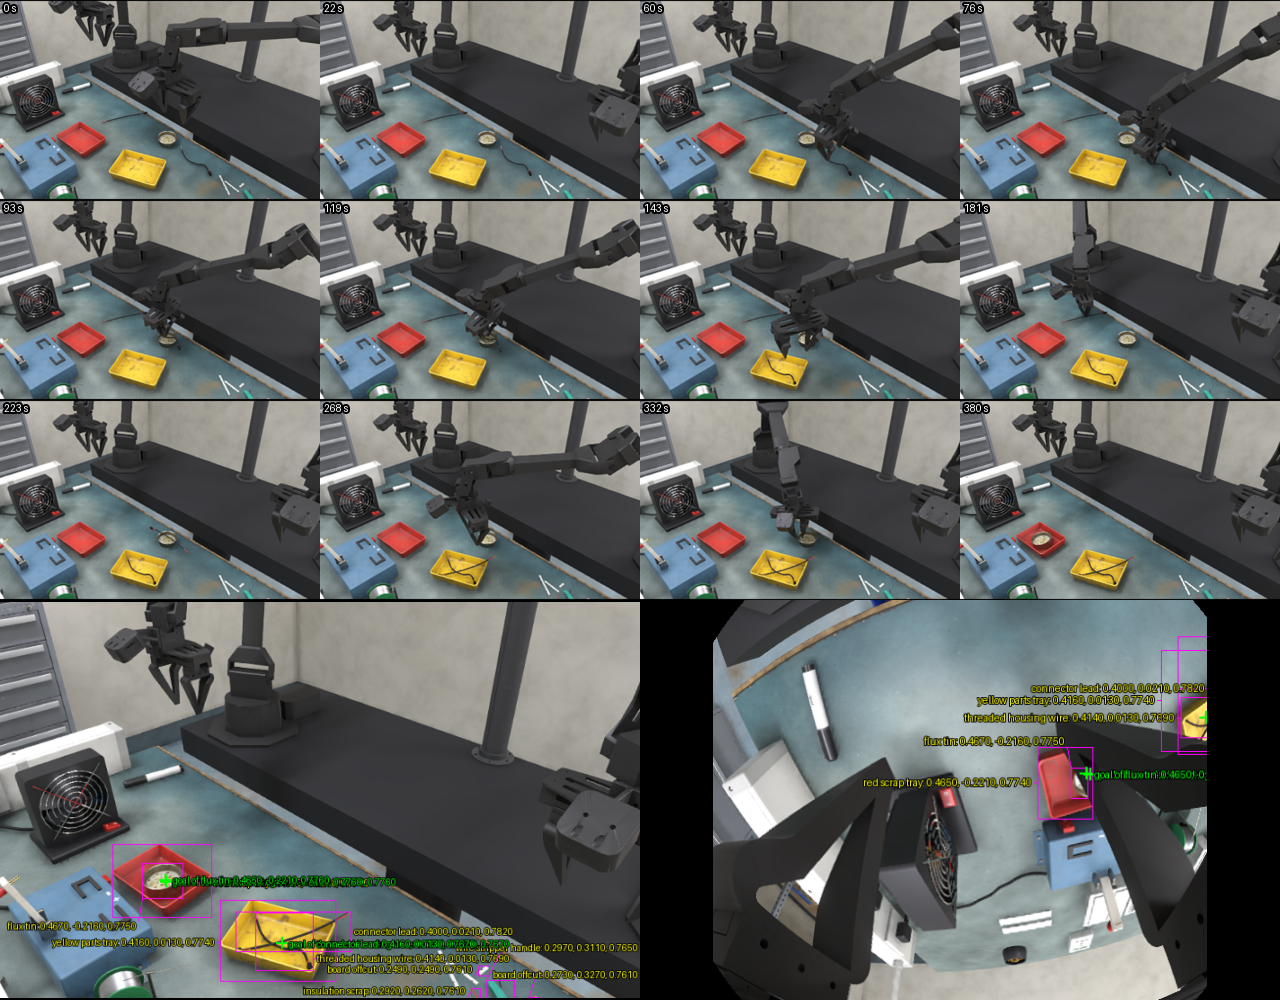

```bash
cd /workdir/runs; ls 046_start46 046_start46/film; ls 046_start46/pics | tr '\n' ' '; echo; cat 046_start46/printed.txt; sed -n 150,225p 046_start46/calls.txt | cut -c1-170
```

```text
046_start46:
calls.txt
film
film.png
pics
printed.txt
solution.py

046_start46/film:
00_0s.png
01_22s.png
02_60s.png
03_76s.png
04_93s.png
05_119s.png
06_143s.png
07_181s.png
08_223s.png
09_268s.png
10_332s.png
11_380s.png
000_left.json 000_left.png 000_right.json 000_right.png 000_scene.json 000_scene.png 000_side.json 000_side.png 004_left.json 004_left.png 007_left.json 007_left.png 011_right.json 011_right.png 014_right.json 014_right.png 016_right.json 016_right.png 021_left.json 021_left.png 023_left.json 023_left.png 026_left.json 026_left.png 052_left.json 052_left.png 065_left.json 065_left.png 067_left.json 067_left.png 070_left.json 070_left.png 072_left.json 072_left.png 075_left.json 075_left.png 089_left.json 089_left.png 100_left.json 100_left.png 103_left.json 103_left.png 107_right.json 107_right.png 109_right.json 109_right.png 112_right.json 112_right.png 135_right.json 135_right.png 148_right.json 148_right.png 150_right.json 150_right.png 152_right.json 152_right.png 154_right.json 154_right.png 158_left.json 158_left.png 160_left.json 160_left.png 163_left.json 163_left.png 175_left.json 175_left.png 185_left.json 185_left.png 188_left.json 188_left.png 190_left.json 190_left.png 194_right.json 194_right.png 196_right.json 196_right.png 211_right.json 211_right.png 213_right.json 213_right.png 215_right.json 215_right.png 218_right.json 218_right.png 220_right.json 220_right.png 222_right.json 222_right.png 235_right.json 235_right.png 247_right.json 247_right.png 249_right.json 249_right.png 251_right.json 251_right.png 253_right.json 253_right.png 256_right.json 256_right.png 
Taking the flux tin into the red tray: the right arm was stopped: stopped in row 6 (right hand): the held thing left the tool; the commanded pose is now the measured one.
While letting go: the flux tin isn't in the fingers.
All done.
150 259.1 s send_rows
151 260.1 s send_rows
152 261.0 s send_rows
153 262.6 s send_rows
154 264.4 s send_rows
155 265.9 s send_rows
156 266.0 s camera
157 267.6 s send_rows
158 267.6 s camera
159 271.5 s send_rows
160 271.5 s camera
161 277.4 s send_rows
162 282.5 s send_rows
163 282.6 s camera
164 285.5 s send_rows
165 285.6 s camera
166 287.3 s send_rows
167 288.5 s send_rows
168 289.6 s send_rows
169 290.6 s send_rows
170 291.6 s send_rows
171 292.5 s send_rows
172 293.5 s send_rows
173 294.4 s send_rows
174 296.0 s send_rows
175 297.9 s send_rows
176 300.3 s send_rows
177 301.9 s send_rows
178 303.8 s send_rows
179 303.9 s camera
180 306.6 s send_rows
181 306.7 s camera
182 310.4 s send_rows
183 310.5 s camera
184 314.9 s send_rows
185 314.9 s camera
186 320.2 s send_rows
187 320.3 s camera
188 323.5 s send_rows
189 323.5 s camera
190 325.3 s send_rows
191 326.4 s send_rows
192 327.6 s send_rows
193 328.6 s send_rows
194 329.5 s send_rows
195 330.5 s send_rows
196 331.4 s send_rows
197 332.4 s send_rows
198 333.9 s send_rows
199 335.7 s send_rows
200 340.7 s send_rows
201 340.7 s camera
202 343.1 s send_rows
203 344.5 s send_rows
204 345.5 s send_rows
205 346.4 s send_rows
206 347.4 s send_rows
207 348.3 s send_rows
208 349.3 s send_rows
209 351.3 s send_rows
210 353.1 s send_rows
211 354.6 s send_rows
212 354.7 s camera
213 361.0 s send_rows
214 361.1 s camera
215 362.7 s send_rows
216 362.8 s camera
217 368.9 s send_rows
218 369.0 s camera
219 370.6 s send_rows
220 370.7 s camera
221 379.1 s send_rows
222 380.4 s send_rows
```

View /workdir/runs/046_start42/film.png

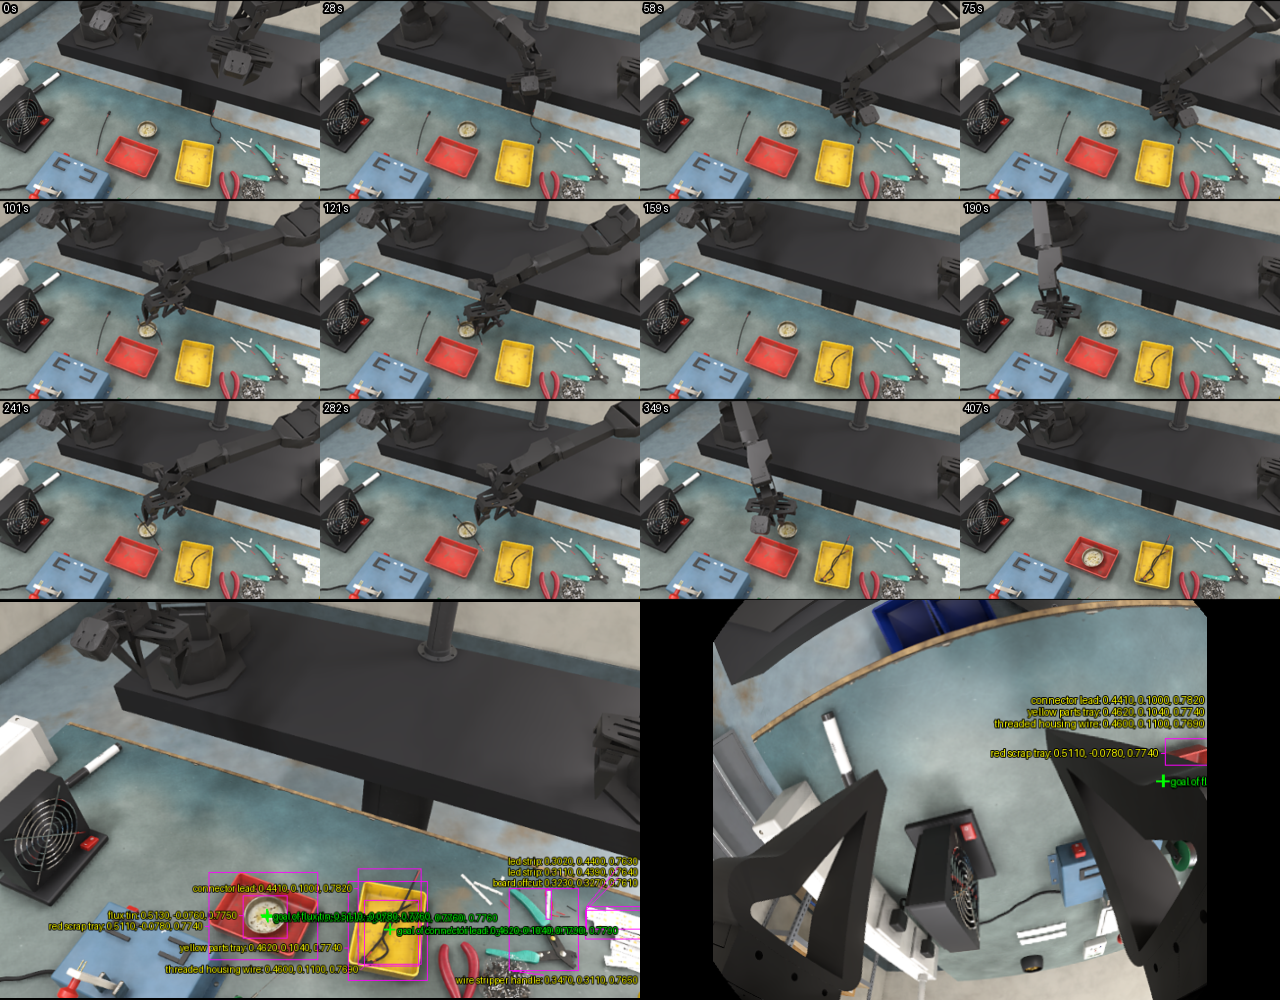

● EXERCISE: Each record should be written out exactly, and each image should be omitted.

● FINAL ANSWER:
```bash
cd /workdir/runs; ls 046_start46 046_start46/film; ls 046_start46/pics | tr '\n' ' '; echo; cat 046_start46/printed.txt; sed -n 150,225p 046_start46/calls.txt | cut -c1-170
```

```text
046_start46:
calls.txt
film
film.png
pics
printed.txt
solution.py

046_start46/film:
00_0s.png
01_22s.png
02_60s.png
03_76s.png
04_93s.png
05_119s.png
06_143s.png
07_181s.png
08_223s.png
09_268s.png
10_332s.png
11_380s.png
000_left.json 000_left.png 000_right.json 000_right.png 000_scene.json 000_scene.png 000_side.json 000_side.png 004_left.json 004_left.png 007_left.json 007_left.png 011_right.json 011_right.png 014_right.json 014_right.png 016_right.json 016_right.png 021_left.json 021_left.png 023_left.json 023_left.png 026_left.json 026_left.png 052_left.json 052_left.png 065_left.json 065_left.png 067_left.json 067_left.png 070_left.json 070_left.png 072_left.json 072_left.png 075_left.json 075_left.png 089_left.json 089_left.png 100_left.json 100_left.png 103_left.json 103_left.png 107_right.json 107_right.png 109_right.json 109_right.png 112_right.json 112_right.png 135_right.json 135_right.png 148_right.json 148_right.png 150_right.json 150_right.png 152_right.json 152_right.png 154_right.json 154_right.png 158_left.json 158_left.png 160_left.json 160_left.png 163_left.json 163_left.png 175_left.json 175_left.png 185_left.json 185_left.png 188_left.json 188_left.png 190_left.json 190_left.png 194_right.json 194_right.png 196_right.json 196_right.png 211_right.json 211_right.png 213_right.json 213_right.png 215_right.json 215_right.png 218_right.json 218_right.png 220_right.json 220_right.png 222_right.json 222_right.png 235_right.json 235_right.png 247_right.json 247_right.png 249_right.json 249_right.png 251_right.json 251_right.png 253_right.json 253_right.png 256_right.json 256_right.png 
Taking the flux tin into the red tray: the right arm was stopped: stopped in row 6 (right hand): the held thing left the tool; the commanded pose is now the measured one.
While letting go: the flux tin isn't in the fingers.
All done.
150 259.1 s send_rows
151 260.1 s send_rows
152 261.0 s send_rows
153 262.6 s send_rows
154 264.4 s send_rows
155 265.9 s send_rows
156 266.0 s camera
157 267.6 s send_rows
158 267.6 s camera
159 271.5 s send_rows
160 271.5 s camera
161 277.4 s send_rows
162 282.5 s send_rows
163 282.6 s camera
164 285.5 s send_rows
165 285.6 s camera
166 287.3 s send_rows
167 288.5 s send_rows
168 289.6 s send_rows
169 290.6 s send_rows
170 291.6 s send_rows
171 292.5 s send_rows
172 293.5 s send_rows
173 294.4 s send_rows
174 296.0 s send_rows
175 297.9 s send_rows
176 300.3 s send_rows
177 301.9 s send_rows
178 303.8 s send_rows
179 303.9 s camera
180 306.6 s send_rows
181 306.7 s camera
182 310.4 s send_rows
183 310.5 s camera
184 314.9 s send_rows
185 314.9 s camera
186 320.2 s send_rows
187 320.3 s camera
188 323.5 s send_rows
189 323.5 s camera
190 325.3 s send_rows
191 326.4 s send_rows
192 327.6 s send_rows
193 328.6 s send_rows
194 329.5 s send_rows
195 330.5 s send_rows
196 331.4 s send_rows
197 332.4 s send_rows
198 333.9 s send_rows
199 335.7 s send_rows
200 340.7 s send_rows
201 340.7 s camera
202 343.1 s send_rows
203 344.5 s send_rows
204 345.5 s send_rows
205 346.4 s send_rows
206 347.4 s send_rows
207 348.3 s send_rows
208 349.3 s send_rows
209 351.3 s send_rows
210 353.1 s send_rows
211 354.6 s send_rows
212 354.7 s camera
213 361.0 s send_rows
214 361.1 s camera
215 362.7 s send_rows
216 362.8 s camera
217 368.9 s send_rows
218 369.0 s camera
219 370.6 s send_rows
220 370.7 s camera
221 379.1 s send_rows
222 380.4 s send_rows
```

View /workdir/runs/046_start42/film.png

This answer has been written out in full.